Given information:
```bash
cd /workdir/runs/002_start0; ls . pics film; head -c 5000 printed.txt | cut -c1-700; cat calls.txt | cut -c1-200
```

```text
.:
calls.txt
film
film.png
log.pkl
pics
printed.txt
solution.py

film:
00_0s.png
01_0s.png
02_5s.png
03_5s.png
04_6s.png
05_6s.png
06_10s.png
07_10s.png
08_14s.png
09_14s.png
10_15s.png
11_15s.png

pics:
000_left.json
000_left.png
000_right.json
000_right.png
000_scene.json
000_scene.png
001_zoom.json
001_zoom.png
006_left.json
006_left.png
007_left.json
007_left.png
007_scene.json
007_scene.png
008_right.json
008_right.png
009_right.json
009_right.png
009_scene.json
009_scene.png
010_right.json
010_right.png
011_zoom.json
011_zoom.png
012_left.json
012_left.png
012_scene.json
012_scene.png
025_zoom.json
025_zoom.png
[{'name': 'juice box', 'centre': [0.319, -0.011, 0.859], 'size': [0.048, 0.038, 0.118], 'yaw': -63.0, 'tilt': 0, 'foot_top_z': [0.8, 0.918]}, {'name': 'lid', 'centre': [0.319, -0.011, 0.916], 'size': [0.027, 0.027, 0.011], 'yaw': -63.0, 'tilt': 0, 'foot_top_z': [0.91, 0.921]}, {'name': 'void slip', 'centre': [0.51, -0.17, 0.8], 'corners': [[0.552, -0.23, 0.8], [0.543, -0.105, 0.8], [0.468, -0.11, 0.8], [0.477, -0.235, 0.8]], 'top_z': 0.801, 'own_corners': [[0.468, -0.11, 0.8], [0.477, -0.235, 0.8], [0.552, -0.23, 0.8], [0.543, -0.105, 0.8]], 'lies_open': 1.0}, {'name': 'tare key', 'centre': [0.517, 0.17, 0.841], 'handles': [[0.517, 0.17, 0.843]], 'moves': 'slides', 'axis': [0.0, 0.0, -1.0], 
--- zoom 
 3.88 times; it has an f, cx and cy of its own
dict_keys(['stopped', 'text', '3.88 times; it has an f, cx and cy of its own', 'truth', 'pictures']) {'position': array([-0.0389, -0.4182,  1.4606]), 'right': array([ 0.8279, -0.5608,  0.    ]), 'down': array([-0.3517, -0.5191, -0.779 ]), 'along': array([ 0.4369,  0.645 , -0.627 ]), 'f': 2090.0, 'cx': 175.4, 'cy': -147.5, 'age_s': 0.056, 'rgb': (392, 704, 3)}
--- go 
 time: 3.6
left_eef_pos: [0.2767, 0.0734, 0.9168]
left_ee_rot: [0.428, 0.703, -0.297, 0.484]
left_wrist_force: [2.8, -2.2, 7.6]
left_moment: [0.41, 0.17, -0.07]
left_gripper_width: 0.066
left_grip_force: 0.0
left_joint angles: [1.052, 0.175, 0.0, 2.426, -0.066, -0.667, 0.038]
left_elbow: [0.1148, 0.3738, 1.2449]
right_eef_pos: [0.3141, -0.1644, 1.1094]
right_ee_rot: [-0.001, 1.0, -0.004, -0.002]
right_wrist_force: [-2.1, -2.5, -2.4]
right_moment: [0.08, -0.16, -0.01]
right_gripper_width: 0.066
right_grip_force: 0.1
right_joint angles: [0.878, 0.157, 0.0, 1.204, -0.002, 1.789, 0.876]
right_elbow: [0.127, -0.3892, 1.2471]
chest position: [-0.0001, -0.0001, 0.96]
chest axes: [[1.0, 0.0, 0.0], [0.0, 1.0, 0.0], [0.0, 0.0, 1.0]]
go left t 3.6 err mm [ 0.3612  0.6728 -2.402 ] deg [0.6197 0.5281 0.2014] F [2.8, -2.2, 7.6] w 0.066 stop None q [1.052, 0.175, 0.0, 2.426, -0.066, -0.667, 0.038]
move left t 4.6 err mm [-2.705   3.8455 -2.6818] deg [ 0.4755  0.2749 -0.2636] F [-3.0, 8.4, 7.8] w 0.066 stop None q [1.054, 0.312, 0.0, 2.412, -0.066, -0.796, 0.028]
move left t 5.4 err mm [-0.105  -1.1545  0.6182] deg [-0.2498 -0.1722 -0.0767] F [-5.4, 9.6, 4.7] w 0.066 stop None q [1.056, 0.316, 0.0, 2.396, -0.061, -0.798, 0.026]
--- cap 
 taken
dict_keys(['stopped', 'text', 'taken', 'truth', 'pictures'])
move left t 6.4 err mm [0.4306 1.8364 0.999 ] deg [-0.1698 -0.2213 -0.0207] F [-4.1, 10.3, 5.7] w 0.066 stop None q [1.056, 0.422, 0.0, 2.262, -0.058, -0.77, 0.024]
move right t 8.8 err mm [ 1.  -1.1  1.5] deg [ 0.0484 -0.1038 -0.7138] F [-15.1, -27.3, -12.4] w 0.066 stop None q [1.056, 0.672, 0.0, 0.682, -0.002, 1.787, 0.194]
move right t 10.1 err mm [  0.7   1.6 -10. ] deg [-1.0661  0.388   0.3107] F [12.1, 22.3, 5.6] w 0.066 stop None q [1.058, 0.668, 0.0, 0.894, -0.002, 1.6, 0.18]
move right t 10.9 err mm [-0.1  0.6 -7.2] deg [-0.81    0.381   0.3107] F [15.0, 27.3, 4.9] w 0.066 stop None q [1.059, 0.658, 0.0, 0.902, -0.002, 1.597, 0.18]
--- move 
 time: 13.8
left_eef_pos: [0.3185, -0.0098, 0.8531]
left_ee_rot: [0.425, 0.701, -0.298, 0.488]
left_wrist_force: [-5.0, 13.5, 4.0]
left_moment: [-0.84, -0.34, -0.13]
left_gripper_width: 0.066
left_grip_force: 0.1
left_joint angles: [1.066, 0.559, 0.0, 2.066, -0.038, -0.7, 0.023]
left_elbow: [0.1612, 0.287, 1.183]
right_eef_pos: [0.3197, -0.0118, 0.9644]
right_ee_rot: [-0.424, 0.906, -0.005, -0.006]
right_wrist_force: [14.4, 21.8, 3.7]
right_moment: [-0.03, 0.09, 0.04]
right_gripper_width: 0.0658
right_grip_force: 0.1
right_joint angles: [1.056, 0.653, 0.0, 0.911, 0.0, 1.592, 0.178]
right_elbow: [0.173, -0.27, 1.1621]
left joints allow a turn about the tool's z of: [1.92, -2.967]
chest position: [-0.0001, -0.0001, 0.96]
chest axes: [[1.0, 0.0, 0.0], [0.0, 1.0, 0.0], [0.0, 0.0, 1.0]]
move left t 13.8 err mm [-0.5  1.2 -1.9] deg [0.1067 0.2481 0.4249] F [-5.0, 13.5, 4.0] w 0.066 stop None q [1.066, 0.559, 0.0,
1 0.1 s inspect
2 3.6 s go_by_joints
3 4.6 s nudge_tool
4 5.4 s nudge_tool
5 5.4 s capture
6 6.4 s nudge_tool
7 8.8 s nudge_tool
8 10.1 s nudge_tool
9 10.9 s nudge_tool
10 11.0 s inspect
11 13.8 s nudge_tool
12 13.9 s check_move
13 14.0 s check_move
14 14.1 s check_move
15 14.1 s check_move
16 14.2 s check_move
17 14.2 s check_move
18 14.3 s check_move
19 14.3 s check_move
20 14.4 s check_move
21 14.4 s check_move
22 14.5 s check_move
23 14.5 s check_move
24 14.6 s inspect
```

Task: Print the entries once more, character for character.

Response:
```bash
cd /workdir/runs/002_start0; ls . pics film; head -c 5000 printed.txt | cut -c1-700; cat calls.txt | cut -c1-200
```

```text
.:
calls.txt
film
film.png
log.pkl
pics
printed.txt
solution.py

film:
00_0s.png
01_0s.png
02_5s.png
03_5s.png
04_6s.png
05_6s.png
06_10s.png
07_10s.png
08_14s.png
09_14s.png
10_15s.png
11_15s.png

pics:
000_left.json
000_left.png
000_right.json
000_right.png
000_scene.json
000_scene.png
001_zoom.json
001_zoom.png
006_left.json
006_left.png
007_left.json
007_left.png
007_scene.json
007_scene.png
008_right.json
008_right.png
009_right.json
009_right.png
009_scene.json
009_scene.png
010_right.json
010_right.png
011_zoom.json
011_zoom.png
012_left.json
012_left.png
012_scene.json
012_scene.png
025_zoom.json
025_zoom.png
[{'name': 'juice box', 'centre': [0.319, -0.011, 0.859], 'size': [0.048, 0.038, 0.118], 'yaw': -63.0, 'tilt': 0, 'foot_top_z': [0.8, 0.918]}, {'name': 'lid', 'centre': [0.319, -0.011, 0.916], 'size': [0.027, 0.027, 0.011], 'yaw': -63.0, 'tilt': 0, 'foot_top_z': [0.91, 0.921]}, {'name': 'void slip', 'centre': [0.51, -0.17, 0.8], 'corners': [[0.552, -0.23, 0.8], [0.543, -0.105, 0.8], [0.468, -0.11, 0.8], [0.477, -0.235, 0.8]], 'top_z': 0.801, 'own_corners': [[0.468, -0.11, 0.8], [0.477, -0.235, 0.8], [0.552, -0.23, 0.8], [0.543, -0.105, 0.8]], 'lies_open': 1.0}, {'name': 'tare key', 'centre': [0.517, 0.17, 0.841], 'handles': [[0.517, 0.17, 0.843]], 'moves': 'slides', 'axis': [0.0, 0.0, -1.0], 
--- zoom 
 3.88 times; it has an f, cx and cy of its own
dict_keys(['stopped', 'text', '3.88 times; it has an f, cx and cy of its own', 'truth', 'pictures']) {'position': array([-0.0389, -0.4182,  1.4606]), 'right': array([ 0.8279, -0.5608,  0.    ]), 'down': array([-0.3517, -0.5191, -0.779 ]), 'along': array([ 0.4369,  0.645 , -0.627 ]), 'f': 2090.0, 'cx': 175.4, 'cy': -147.5, 'age_s': 0.056, 'rgb': (392, 704, 3)}
--- go 
 time: 3.6
left_eef_pos: [0.2767, 0.0734, 0.9168]
left_ee_rot: [0.428, 0.703, -0.297, 0.484]
left_wrist_force: [2.8, -2.2, 7.6]
left_moment: [0.41, 0.17, -0.07]
left_gripper_width: 0.066
left_grip_force: 0.0
left_joint angles: [1.052, 0.175, 0.0, 2.426, -0.066, -0.667, 0.038]
left_elbow: [0.1148, 0.3738, 1.2449]
right_eef_pos: [0.3141, -0.1644, 1.1094]
right_ee_rot: [-0.001, 1.0, -0.004, -0.002]
right_wrist_force: [-2.1, -2.5, -2.4]
right_moment: [0.08, -0.16, -0.01]
right_gripper_width: 0.066
right_grip_force: 0.1
right_joint angles: [0.878, 0.157, 0.0, 1.204, -0.002, 1.789, 0.876]
right_elbow: [0.127, -0.3892, 1.2471]
chest position: [-0.0001, -0.0001, 0.96]
chest axes: [[1.0, 0.0, 0.0], [0.0, 1.0, 0.0], [0.0, 0.0, 1.0]]
go left t 3.6 err mm [ 0.3612  0.6728 -2.402 ] deg [0.6197 0.5281 0.2014] F [2.8, -2.2, 7.6] w 0.066 stop None q [1.052, 0.175, 0.0, 2.426, -0.066, -0.667, 0.038]
move left t 4.6 err mm [-2.705   3.8455 -2.6818] deg [ 0.4755  0.2749 -0.2636] F [-3.0, 8.4, 7.8] w 0.066 stop None q [1.054, 0.312, 0.0, 2.412, -0.066, -0.796, 0.028]
move left t 5.4 err mm [-0.105  -1.1545  0.6182] deg [-0.2498 -0.1722 -0.0767] F [-5.4, 9.6, 4.7] w 0.066 stop None q [1.056, 0.316, 0.0, 2.396, -0.061, -0.798, 0.026]
--- cap 
 taken
dict_keys(['stopped', 'text', 'taken', 'truth', 'pictures'])
move left t 6.4 err mm [0.4306 1.8364 0.999 ] deg [-0.1698 -0.2213 -0.0207] F [-4.1, 10.3, 5.7] w 0.066 stop None q [1.056, 0.422, 0.0, 2.262, -0.058, -0.77, 0.024]
move right t 8.8 err mm [ 1.  -1.1  1.5] deg [ 0.0484 -0.1038 -0.7138] F [-15.1, -27.3, -12.4] w 0.066 stop None q [1.056, 0.672, 0.0, 0.682, -0.002, 1.787, 0.194]
move right t 10.1 err mm [  0.7   1.6 -10. ] deg [-1.0661  0.388   0.3107] F [12.1, 22.3, 5.6] w 0.066 stop None q [1.058, 0.668, 0.0, 0.894, -0.002, 1.6, 0.18]
move right t 10.9 err mm [-0.1  0.6 -7.2] deg [-0.81    0.381   0.3107] F [15.0, 27.3, 4.9] w 0.066 stop None q [1.059, 0.658, 0.0, 0.902, -0.002, 1.597, 0.18]
--- move 
 time: 13.8
left_eef_pos: [0.3185, -0.0098, 0.8531]
left_ee_rot: [0.425, 0.701, -0.298, 0.488]
left_wrist_force: [-5.0, 13.5, 4.0]
left_moment: [-0.84, -0.34, -0.13]
left_gripper_width: 0.066
left_grip_force: 0.1
left_joint angles: [1.066, 0.559, 0.0, 2.066, -0.038, -0.7, 0.023]
left_elbow: [0.1612, 0.287, 1.183]
right_eef_pos: [0.3197, -0.0118, 0.9644]
right_ee_rot: [-0.424, 0.906, -0.005, -0.006]
right_wrist_force: [14.4, 21.8, 3.7]
right_moment: [-0.03, 0.09, 0.04]
right_gripper_width: 0.0658
right_grip_force: 0.1
right_joint angles: [1.056, 0.653, 0.0, 0.911, 0.0, 1.592, 0.178]
right_elbow: [0.173, -0.27, 1.1621]
left joints allow a turn about the tool's z of: [1.92, -2.967]
chest position: [-0.0001, -0.0001, 0.96]
chest axes: [[1.0, 0.0, 0.0], [0.0, 1.0, 0.0], [0.0, 0.0, 1.0]]
move left t 13.8 err mm [-0.5  1.2 -1.9] deg [0.1067 0.2481 0.4249] F [-5.0, 13.5, 4.0] w 0.066 stop None q [1.066, 0.559, 0.0,
1 0.1 s inspect
2 3.6 s go_by_joints
3 4.6 s nudge_tool
4 5.4 s nudge_tool
5 5.4 s capture
6 6.4 s nudge_tool
7 8.8 s nudge_tool
8 10.1 s nudge_tool
9 10.9 s nudge_tool
10 11.0 s inspect
11 13.8 s nudge_tool
12 13.9 s check_move
13 14.0 s check_move
14 14.1 s check_move
15 14.1 s check_move
16 14.2 s check_move
17 14.2 s check_move
18 14.3 s check_move
19 14.3 s check_move
20 14.4 s check_move
21 14.4 s check_move
22 14.5 s check_move
23 14.5 s check_move
24 14.6 s inspect
```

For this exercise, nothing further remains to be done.